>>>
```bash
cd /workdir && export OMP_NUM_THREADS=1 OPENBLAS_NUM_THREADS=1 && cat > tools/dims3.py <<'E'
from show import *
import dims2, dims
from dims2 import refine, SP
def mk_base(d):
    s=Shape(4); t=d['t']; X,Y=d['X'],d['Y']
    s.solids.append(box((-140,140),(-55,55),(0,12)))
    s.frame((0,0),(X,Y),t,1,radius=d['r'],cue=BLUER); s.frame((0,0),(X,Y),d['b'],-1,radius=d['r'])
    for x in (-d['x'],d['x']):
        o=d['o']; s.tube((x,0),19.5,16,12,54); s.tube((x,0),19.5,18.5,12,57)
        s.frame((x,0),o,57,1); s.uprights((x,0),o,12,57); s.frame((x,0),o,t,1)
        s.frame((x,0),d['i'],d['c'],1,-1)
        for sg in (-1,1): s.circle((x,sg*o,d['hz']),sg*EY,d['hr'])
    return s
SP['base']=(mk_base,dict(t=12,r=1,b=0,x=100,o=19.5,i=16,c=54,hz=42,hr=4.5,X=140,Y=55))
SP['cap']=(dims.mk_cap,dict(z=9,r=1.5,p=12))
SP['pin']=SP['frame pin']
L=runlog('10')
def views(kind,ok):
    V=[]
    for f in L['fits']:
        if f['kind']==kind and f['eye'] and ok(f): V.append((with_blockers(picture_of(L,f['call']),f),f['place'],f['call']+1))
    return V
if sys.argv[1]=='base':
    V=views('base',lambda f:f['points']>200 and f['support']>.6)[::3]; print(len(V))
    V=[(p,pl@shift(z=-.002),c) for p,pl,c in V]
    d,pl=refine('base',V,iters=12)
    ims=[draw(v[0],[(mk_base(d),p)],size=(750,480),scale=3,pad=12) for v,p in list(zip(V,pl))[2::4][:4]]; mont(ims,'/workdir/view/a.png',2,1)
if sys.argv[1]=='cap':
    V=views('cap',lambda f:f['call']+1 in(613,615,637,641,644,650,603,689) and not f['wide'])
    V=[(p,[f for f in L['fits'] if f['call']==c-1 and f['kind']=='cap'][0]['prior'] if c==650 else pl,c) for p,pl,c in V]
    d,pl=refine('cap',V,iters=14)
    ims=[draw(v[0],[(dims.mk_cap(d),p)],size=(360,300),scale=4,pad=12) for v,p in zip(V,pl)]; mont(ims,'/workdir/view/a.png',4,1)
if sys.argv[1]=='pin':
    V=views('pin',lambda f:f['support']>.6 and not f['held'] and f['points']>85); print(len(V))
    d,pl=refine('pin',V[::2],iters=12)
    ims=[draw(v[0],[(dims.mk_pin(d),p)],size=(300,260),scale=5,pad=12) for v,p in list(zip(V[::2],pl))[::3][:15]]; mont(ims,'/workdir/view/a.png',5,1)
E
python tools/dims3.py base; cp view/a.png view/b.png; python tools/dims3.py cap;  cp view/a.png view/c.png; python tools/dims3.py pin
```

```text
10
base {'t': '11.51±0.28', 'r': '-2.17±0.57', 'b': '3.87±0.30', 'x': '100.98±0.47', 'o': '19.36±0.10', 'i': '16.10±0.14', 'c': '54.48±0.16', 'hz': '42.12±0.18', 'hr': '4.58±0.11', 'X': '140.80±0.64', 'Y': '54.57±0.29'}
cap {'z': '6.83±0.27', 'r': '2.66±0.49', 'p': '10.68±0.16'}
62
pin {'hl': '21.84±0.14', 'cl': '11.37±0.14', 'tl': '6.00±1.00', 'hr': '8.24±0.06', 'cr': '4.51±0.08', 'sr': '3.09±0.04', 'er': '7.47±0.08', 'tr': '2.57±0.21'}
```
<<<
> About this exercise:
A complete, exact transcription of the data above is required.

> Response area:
```bash
cd /workdir && export OMP_NUM_THREADS=1 OPENBLAS_NUM_THREADS=1 && cat > tools/dims3.py <<'E'
from show import *
import dims2, dims
from dims2 import refine, SP
def mk_base(d):
    s=Shape(4); t=d['t']; X,Y=d['X'],d['Y']
    s.solids.append(box((-140,140),(-55,55),(0,12)))
    s.frame((0,0),(X,Y),t,1,radius=d['r'],cue=BLUER); s.frame((0,0),(X,Y),d['b'],-1,radius=d['r'])
    for x in (-d['x'],d['x']):
        o=d['o']; s.tube((x,0),19.5,16,12,54); s.tube((x,0),19.5,18.5,12,57)
        s.frame((x,0),o,57,1); s.uprights((x,0),o,12,57); s.frame((x,0),o,t,1)
        s.frame((x,0),d['i'],d['c'],1,-1)
        for sg in (-1,1): s.circle((x,sg*o,d['hz']),sg*EY,d['hr'])
    return s
SP['base']=(mk_base,dict(t=12,r=1,b=0,x=100,o=19.5,i=16,c=54,hz=42,hr=4.5,X=140,Y=55))
SP['cap']=(dims.mk_cap,dict(z=9,r=1.5,p=12))
SP['pin']=SP['frame pin']
L=runlog('10')
def views(kind,ok):
    V=[]
    for f in L['fits']:
        if f['kind']==kind and f['eye'] and ok(f): V.append((with_blockers(picture_of(L,f['call']),f),f['place'],f['call']+1))
    return V
if sys.argv[1]=='base':
    V=views('base',lambda f:f['points']>200 and f['support']>.6)[::3]; print(len(V))
    V=[(p,pl@shift(z=-.002),c) for p,pl,c in V]
    d,pl=refine('base',V,iters=12)
    ims=[draw(v[0],[(mk_base(d),p)],size=(750,480),scale=3,pad=12) for v,p in list(zip(V,pl))[2::4][:4]]; mont(ims,'/workdir/view/a.png',2,1)
if sys.argv[1]=='cap':
    V=views('cap',lambda f:f['call']+1 in(613,615,637,641,644,650,603,689) and not f['wide'])
    V=[(p,[f for f in L['fits'] if f['call']==c-1 and f['kind']=='cap'][0]['prior'] if c==650 else pl,c) for p,pl,c in V]
    d,pl=refine('cap',V,iters=14)
    ims=[draw(v[0],[(dims.mk_cap(d),p)],size=(360,300),scale=4,pad=12) for v,p in zip(V,pl)]; mont(ims,'/workdir/view/a.png',4,1)
if sys.argv[1]=='pin':
    V=views('pin',lambda f:f['support']>.6 and not f['held'] and f['points']>85); print(len(V))
    d,pl=refine('pin',V[::2],iters=12)
    ims=[draw(v[0],[(dims.mk_pin(d),p)],size=(300,260),scale=5,pad=12) for v,p in list(zip(V[::2],pl))[::3][:15]]; mont(ims,'/workdir/view/a.png',5,1)
E
python tools/dims3.py base; cp view/a.png view/b.png; python tools/dims3.py cap;  cp view/a.png view/c.png; python tools/dims3.py pin
```

```text
10
base {'t': '11.51±0.28', 'r': '-2.17±0.57', 'b': '3.87±0.30', 'x': '100.98±0.47', 'o': '19.36±0.10', 'i': '16.10±0.14', 'c': '54.48±0.16', 'hz': '42.12±0.18', 'hr': '4.58±0.11', 'X': '140.80±0.64', 'Y': '54.57±0.29'}
cap {'z': '6.83±0.27', 'r': '2.66±0.49', 'p': '10.68±0.16'}
62
pin {'hl': '21.84±0.14', 'cl': '11.37±0.14', 'tl': '6.00±1.00', 'hr': '8.24±0.06', 'cr': '4.51±0.08', 'sr': '3.09±0.04', 'er': '7.47±0.08', 'tr': '2.57±0.21'}
```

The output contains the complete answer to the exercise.